If I am wearing Christ’s salvation, then I have protection even greater than a bullet-proof vest. I have something that will protect and save me for eternity. Dressed with salvation, forgiveness is assured and my name is written in the Book of Life. I have his salvation, so nothing more is needed. I am saved. I am safe.
And his robe of righteousness that also covers me means that I measure up. I am good enough. I am right with God. We have a tendency to look back and wonder if we said the right thing, did the right thing, or acted in the right way. But if I am wearing Christ’s robe of righteousness, his “right-ness” means that every right thing that has ever been required for my salvation has already been carried out in Christ.
It’s difficult to imagine Isaiah’s imagery here without considering the place of baptism in the life of the Christian, “for all of you who were baptized into Christ have clothed yourselves with Christ” (Galatians 3:27). Paul explains that these clothes are draped upon the child of God in baptism. In baptism you were dressed with the garments of salvation and Christ’s robe of righteousness. Not only are you the best dressed, but you are also dressed completely with everything you need. I don’t need to keep shopping for another outfit to try to impress God. I don’t need to keep running back to my own closet to pretend I can find there an outfit that has fewer stains or might fool the Father with an appearance of minimal stain or blemish. I am clothed with Christ in baptism!
Now then, being captivated by Christ and clothed with Christ, what is our response?

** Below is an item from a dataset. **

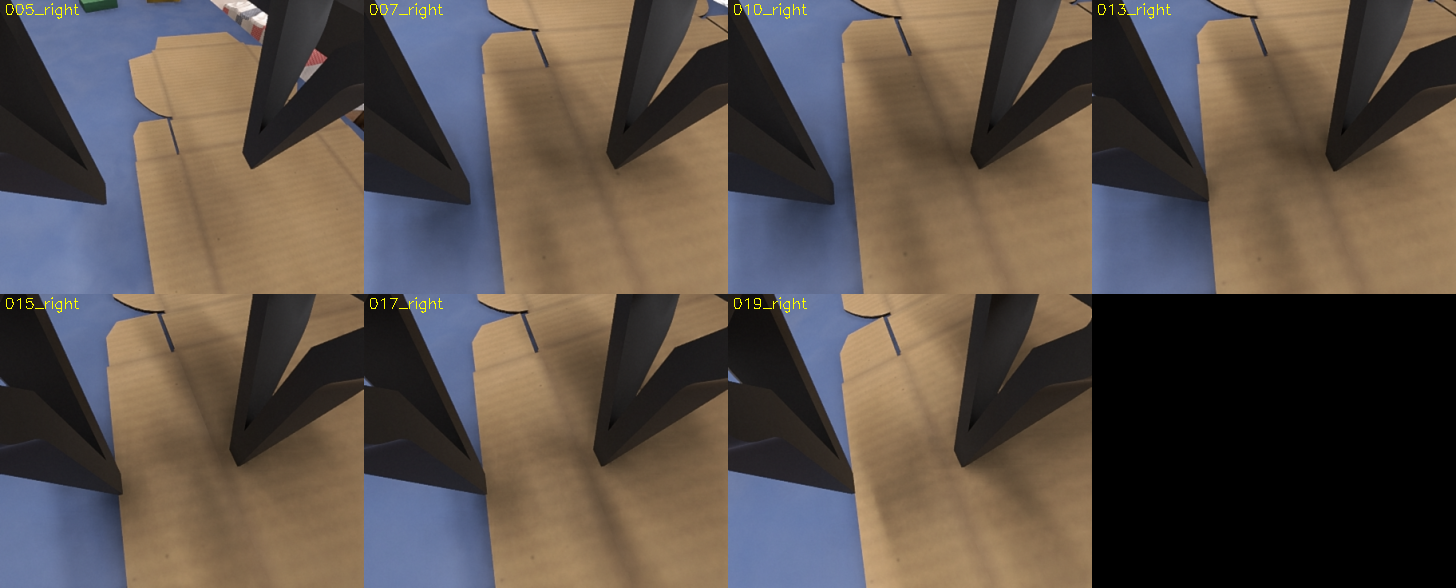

We rejoice, of course! Verse 10 is the believer’s joyful response at all of this joyful news. “I delight greatly in the Lord; my soul rejoices in my God.” The word translated “delight” is actually the same word for “joy” repeated in the original, so as to amplify the joy. The believer is saying “I rejoiced with great joy” or “I joyfully rejoiced.” Then a different “joy” word is used in the second part, which could also be “exalt” or “celebrate.” The point is clear no matter how we translate it – so long as we have Jesus Christ, we have joy, and reason to rejoice!
Today, this week, next weekend, and throughout the season of Christmas and beyond, rejoice. Delight in the Lord.
How does one do that? I don’t just mean singing favorite Christmas hymns like Joy to the World (while that certainly can be included as a part of it!).
Delighting in and rejoicing in Jesus is not accidental. It is deliberate. It is intentional. It is planned. It is a priority. It is something we can and ought to do every day as we hit the pause button, whether in the morning or at any time of the day. Reflect and be captivated by Christ. Marvel that you are clothed with Christ (you could certainly use Isaiah 61:1-3 for reflection!). Let no other worries or anxieties rob you of rejoicing, for your joy is not a happiness based on happenings, but a joy in Jesus. A perfect joy from a perfect Savior.